The last test case is followed by one zero.

Output
For each test case, the output file should contain a single line with a single integer that represents the length of the longest theme. If there are no themes, output 0.

Sample Input

30
25 27 30 34 39 45 52 60 69 79 69 60 52 45 39 34 30 26 22 18
82 78 74 70 66 67 64 60 65 80
0

Sample Output

5

Hint
Use scanf instead of cin to reduce the read time.

Source
LouTiancheng@POJ

有一段音乐音符用数字表示,让你找到一个串,此串满足如下要求:
1:长度至少为5
2:在音乐中重复出现
3:要求重复出现的音符不能有重叠
因为题目给的是音符,而真正要求的是相邻两个音符的差值,例如有一段音符是2 4 6 8 10 22 24 26 28 30,此情况就满足题意,它们的波动是一样的,都是2.
实质就是求不可重叠最长重复字串。
如果求可重叠最长重复字串的话:
做法比较简单,只需要求 height 数组里的最大值即可。首先求最长重复子串,等价于求两个后缀的最长公共前缀的最大值。因为任意两个后缀的最长公共前缀都是 height 数组里某一段的最小值,那么这个值一定不大于 height 数组里的最大值。所以最长重复子串的长度就是height 数组里的最大值。这个做法的时间复杂度为 O(n)。
这是选自IOI2009 国家集训队论文的罗穗骞的“处理字符串的有力工具“的文章。
求不可重叠最长重复字串要比重叠稍微麻烦一点。此题做法是二分求解0到n/2的最优答案,求出之再后判断长度是否大于5。
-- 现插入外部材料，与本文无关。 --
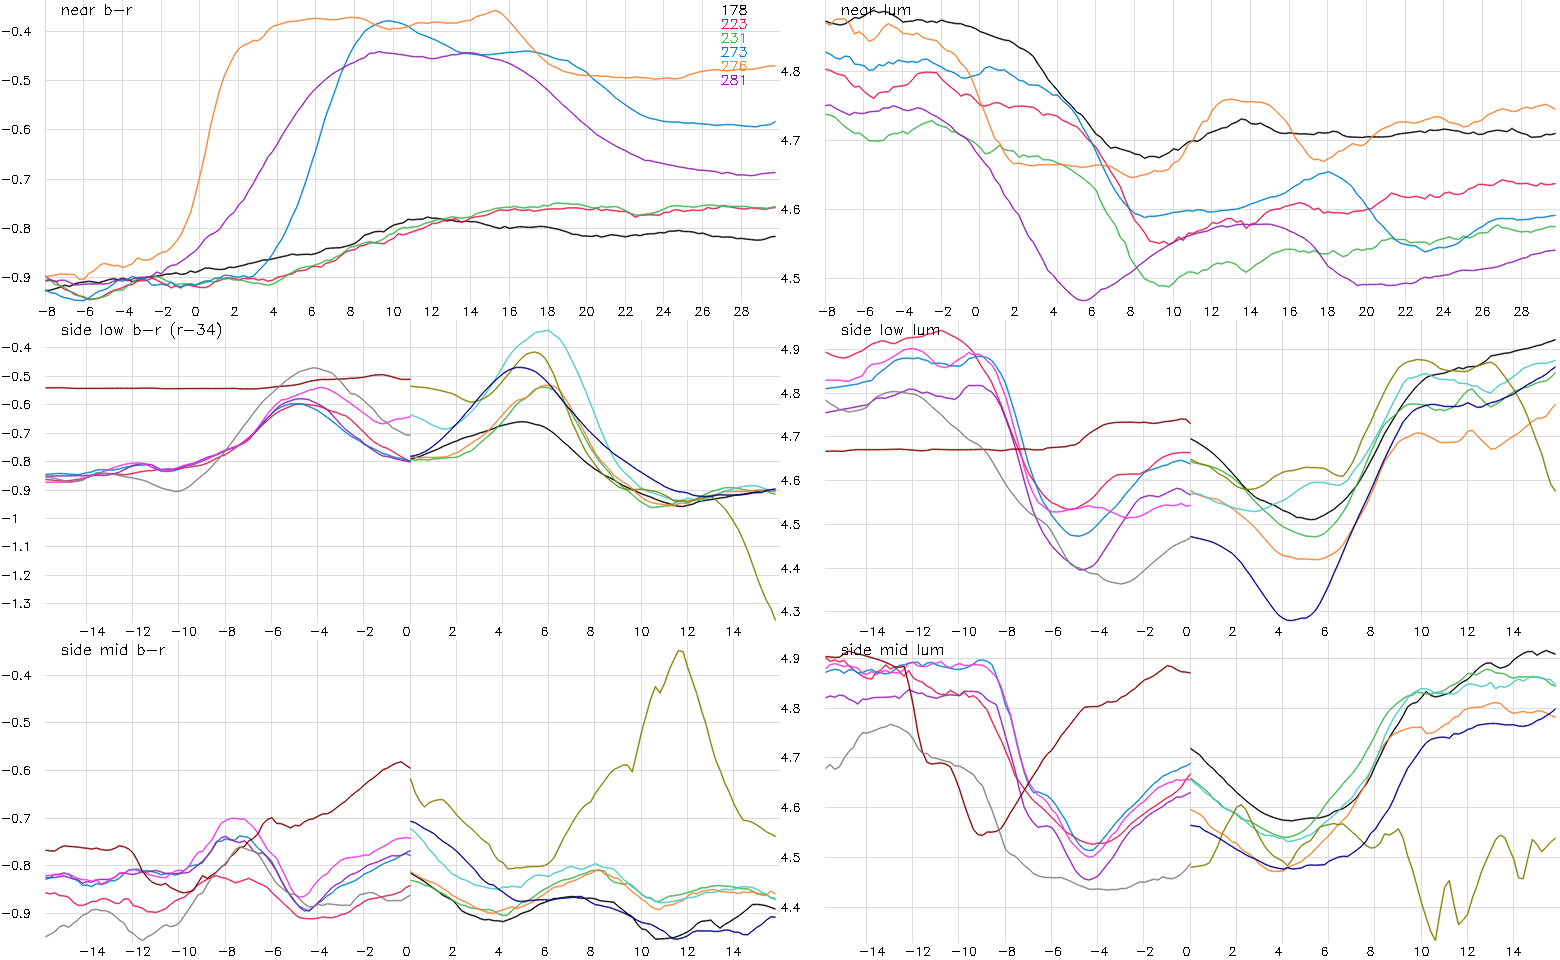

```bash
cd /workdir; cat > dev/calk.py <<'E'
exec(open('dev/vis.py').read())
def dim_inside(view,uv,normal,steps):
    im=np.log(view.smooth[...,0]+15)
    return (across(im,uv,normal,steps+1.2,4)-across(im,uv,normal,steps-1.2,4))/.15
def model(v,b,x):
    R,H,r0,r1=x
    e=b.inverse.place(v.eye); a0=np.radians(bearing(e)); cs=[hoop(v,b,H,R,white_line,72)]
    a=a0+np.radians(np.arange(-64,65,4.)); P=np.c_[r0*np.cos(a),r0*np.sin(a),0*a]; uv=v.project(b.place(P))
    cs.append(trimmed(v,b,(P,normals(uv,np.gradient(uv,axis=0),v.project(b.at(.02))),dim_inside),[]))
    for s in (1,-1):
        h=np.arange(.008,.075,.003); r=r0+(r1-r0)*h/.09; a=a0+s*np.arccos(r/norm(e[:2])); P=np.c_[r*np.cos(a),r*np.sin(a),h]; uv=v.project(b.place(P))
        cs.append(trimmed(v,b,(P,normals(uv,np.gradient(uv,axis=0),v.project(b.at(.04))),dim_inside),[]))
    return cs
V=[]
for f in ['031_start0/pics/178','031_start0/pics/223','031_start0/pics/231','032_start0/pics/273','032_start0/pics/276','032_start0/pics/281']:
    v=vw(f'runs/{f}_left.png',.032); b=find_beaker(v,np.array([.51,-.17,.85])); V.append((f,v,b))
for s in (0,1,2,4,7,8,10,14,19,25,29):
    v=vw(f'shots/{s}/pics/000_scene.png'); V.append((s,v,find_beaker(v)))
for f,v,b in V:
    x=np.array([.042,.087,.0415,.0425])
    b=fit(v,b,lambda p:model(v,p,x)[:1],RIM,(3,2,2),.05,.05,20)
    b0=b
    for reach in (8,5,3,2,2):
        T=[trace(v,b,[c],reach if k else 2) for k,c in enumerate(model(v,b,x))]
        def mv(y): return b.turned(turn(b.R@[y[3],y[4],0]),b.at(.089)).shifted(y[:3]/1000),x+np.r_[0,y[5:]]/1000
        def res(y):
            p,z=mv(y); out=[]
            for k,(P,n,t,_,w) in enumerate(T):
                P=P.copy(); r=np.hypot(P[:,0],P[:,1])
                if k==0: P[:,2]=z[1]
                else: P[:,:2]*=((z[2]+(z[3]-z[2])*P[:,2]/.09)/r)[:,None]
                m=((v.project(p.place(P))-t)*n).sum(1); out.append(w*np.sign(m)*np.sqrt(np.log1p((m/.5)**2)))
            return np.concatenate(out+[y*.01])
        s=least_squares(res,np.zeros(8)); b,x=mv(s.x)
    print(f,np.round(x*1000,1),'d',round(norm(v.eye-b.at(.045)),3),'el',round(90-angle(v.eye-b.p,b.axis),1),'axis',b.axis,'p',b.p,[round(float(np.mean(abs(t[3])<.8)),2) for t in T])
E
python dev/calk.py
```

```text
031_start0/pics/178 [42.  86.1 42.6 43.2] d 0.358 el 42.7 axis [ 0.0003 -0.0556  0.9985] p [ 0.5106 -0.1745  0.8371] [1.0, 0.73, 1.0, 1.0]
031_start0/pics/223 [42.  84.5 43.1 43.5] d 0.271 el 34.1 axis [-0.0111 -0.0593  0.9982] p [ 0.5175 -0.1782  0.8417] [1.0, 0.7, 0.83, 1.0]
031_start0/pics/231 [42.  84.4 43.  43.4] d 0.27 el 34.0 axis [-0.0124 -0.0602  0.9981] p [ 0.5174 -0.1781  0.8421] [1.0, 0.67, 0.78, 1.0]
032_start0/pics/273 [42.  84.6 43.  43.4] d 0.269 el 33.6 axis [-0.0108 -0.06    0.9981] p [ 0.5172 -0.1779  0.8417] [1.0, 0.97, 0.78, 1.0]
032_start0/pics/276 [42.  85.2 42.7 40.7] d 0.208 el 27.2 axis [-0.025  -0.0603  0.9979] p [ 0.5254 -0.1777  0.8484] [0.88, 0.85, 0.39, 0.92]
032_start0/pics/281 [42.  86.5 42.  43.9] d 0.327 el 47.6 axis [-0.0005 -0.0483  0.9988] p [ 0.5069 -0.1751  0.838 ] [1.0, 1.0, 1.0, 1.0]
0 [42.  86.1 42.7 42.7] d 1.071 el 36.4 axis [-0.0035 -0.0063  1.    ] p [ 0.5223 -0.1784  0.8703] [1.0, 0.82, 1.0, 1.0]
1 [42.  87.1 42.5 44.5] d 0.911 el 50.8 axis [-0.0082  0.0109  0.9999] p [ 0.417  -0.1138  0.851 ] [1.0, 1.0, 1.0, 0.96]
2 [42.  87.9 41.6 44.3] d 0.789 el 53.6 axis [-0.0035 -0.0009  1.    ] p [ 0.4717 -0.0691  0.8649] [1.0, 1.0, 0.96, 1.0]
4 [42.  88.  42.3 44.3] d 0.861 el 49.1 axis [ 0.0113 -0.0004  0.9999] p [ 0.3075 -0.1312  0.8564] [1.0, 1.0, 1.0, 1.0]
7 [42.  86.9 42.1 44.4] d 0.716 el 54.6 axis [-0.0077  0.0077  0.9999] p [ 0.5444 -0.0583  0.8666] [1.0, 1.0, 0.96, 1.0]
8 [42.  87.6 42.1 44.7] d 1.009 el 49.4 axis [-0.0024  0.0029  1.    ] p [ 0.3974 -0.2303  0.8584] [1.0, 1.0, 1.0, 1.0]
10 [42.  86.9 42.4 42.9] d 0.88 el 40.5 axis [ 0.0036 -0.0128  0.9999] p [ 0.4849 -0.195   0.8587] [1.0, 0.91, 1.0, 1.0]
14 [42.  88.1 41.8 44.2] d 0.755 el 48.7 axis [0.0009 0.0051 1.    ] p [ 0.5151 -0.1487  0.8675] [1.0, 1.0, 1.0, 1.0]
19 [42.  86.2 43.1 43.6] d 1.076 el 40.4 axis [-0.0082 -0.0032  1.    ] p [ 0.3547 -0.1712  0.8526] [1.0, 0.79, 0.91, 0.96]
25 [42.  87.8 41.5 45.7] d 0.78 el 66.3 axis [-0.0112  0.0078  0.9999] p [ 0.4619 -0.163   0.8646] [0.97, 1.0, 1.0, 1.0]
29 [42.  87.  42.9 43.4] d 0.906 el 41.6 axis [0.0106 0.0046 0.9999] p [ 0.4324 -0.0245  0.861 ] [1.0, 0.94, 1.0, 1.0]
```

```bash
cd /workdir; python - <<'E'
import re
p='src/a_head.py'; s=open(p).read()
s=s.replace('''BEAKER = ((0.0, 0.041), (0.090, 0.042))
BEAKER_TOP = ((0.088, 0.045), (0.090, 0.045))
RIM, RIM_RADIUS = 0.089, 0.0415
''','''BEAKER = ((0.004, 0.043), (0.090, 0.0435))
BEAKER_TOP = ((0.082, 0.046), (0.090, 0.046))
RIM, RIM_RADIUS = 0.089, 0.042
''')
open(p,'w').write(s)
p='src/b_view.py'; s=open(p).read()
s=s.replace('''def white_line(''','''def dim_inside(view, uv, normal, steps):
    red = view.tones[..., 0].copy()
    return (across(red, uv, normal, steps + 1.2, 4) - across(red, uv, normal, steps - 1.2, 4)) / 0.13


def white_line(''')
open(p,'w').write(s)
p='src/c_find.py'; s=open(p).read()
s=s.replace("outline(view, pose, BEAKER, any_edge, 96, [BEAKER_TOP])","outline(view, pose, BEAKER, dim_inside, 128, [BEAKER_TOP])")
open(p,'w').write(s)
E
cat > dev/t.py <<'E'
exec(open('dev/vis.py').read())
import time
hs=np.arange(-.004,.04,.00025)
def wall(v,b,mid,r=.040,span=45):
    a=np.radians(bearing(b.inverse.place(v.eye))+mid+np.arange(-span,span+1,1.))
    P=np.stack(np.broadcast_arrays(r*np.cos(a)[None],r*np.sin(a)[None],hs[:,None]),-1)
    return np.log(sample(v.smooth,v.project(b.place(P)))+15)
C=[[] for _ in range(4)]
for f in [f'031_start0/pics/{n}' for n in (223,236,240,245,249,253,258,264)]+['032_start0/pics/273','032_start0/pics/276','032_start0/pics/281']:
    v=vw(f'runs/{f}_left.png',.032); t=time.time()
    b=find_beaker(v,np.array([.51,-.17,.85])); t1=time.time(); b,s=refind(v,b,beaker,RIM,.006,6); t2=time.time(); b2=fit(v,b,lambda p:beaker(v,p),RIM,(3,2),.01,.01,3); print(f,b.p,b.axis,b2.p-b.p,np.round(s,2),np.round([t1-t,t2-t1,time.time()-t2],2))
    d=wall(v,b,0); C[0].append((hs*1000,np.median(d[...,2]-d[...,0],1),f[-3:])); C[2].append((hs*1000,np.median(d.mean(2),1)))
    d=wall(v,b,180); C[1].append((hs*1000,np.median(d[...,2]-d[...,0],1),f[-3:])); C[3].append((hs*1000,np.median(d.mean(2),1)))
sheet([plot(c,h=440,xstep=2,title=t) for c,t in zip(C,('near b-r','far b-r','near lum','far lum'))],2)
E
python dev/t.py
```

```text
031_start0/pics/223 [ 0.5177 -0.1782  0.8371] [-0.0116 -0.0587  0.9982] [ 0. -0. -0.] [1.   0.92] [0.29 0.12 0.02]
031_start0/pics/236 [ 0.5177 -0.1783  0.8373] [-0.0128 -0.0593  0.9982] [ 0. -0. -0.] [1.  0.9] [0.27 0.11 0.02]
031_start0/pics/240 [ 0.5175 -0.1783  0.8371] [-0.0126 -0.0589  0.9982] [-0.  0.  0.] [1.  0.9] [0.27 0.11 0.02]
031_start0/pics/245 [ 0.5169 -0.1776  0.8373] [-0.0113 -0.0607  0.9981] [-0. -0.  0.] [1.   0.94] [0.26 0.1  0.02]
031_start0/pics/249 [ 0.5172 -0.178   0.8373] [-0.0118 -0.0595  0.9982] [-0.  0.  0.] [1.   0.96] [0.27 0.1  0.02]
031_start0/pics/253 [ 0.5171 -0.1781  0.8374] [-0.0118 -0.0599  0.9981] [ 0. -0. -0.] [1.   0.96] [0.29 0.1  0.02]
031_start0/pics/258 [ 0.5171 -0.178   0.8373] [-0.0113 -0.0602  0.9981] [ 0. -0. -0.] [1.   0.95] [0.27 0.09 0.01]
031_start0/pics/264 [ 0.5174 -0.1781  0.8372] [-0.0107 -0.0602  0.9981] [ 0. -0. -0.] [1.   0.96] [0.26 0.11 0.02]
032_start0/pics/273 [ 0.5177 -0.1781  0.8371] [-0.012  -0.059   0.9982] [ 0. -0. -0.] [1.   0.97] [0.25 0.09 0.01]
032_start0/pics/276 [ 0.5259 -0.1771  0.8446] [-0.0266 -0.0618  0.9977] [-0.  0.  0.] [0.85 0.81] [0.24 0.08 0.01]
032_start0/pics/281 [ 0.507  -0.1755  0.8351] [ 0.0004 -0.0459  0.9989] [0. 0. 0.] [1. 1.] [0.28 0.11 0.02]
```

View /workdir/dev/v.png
每次二分的中间长度是mid,然后判断是否存在大于mid的情况,因为长度是mid,而且要求不可重叠,那么就要判断每个后缀sa值的最大和最小之差是否大于等于mid,因为它们之差就是重复字串的长度,倘若不大于,肯定重叠了,如果有一组满足此情况,那么这个mid就符合情况。
原文:https://blog.csdn.net/crescent__moon/article/details/23201229

 第一次写后缀数组,一脸懵逼,照着别人的敲了一遍,慢慢理解吧(自闭)

#include<cstdio>
#include<algorithm>
#include<cstring>
using namespace std;
typedef long long ll;
const int N=20005;
int sa[N],rank[N],height[N];
int wa[N],wb[N],wv[N],ws[N];
int num[N],s[N];
int n;
int cmp(int *r,int a,int b,int l)
{
    return r[a]==r[b]&&r[a+l]==r[b+l];
}
void get_sa(int *r,int n,int m)//求sa函数
{
    int i,j,p,*x=wa,*y=wb,*t;
    for(i=0;i<m;i++)ws[i]=0;
    for(i=0;i<n;i++)ws[x[i]=r[i]]++;
    for(i=1;i<m;i++)ws[i]+=ws[i-1];
    for(i=n-1;i>=0;i--)sa[--ws[x[i]]]=i;
    for(j=1,p=1;p<n;j*=2,m=p)
    {
        for(p=0,i=n-j;i<n;i++)y[p++]=i;
        for(i=0;i<n;i++)if(sa[i]>=j)y[p++]=sa[i]-j;
        for(i=0;i<n;i++)wv[i]=x[y[i]];
        for(i=0;i<m;i++)ws[i]=0;
        for(i=0;i<n;i++)ws[wv[i]]++;
        for(i=1;i<m;i++)ws[i]+=ws[i-1];
        for(i=n-1;i>=0;i--)sa[--ws[wv[i]]]=y[i];
        for(t=x,x=y,y=t,p=1,x[sa[0]]=0,i=1;i<n;i++)
            x[sa[i]]=cmp(y,sa[i-1],sa[i],j)?p-1:p++;
    }
}
void get_height(int *r,int n)//求height函数
{
    int i,j,k=0;
    for(i=1;i<=n;i++)rank[sa[i]]=i;//求rank函数
    for(i=0;i<n;height[rank[i++]]=k)
        for(k?k--:0,j=sa[rank[i]-1];r[i+k]==r[j+k];k++);
}
bool judge(int x){
	int low=sa[1],high=sa[1];
	for(int i=2;i<n;i++){
		if(height[i]<x){
			low=sa[i];
			high=sa[i];
		}
		else{
			low=min(low,sa[i]);
			high=max(high,sa[i]);
			if(high-low>=x){
				return true;
			}
		}
	}
	return false;
}
int solve(int n){
	int l=0,r=n/2,mid,flag;
	while(l<=r){
		mid=(l+r)>>1;
		if(judge(mid)) l=mid+1;
		else r=mid-1;
	}
	return r>=4?r+1:0;
}
int main(){
    while(scanf("%d",&n)&&n){
    	for(int i=0;i<n;i++)
    		scanf("%d",&s[i]);
    	if(n<10){
    		printf("0\n");
    		continue;
		} 
		for(int i=0;i<n-1;i++){
			num[i]=s[i+1]-s[i]+90;
		}
		int m=180;
		get_sa(num,n,m);
		get_height(num,n-1);
		printf("%d\n",solve(n-1));	
	}
    return 0;
}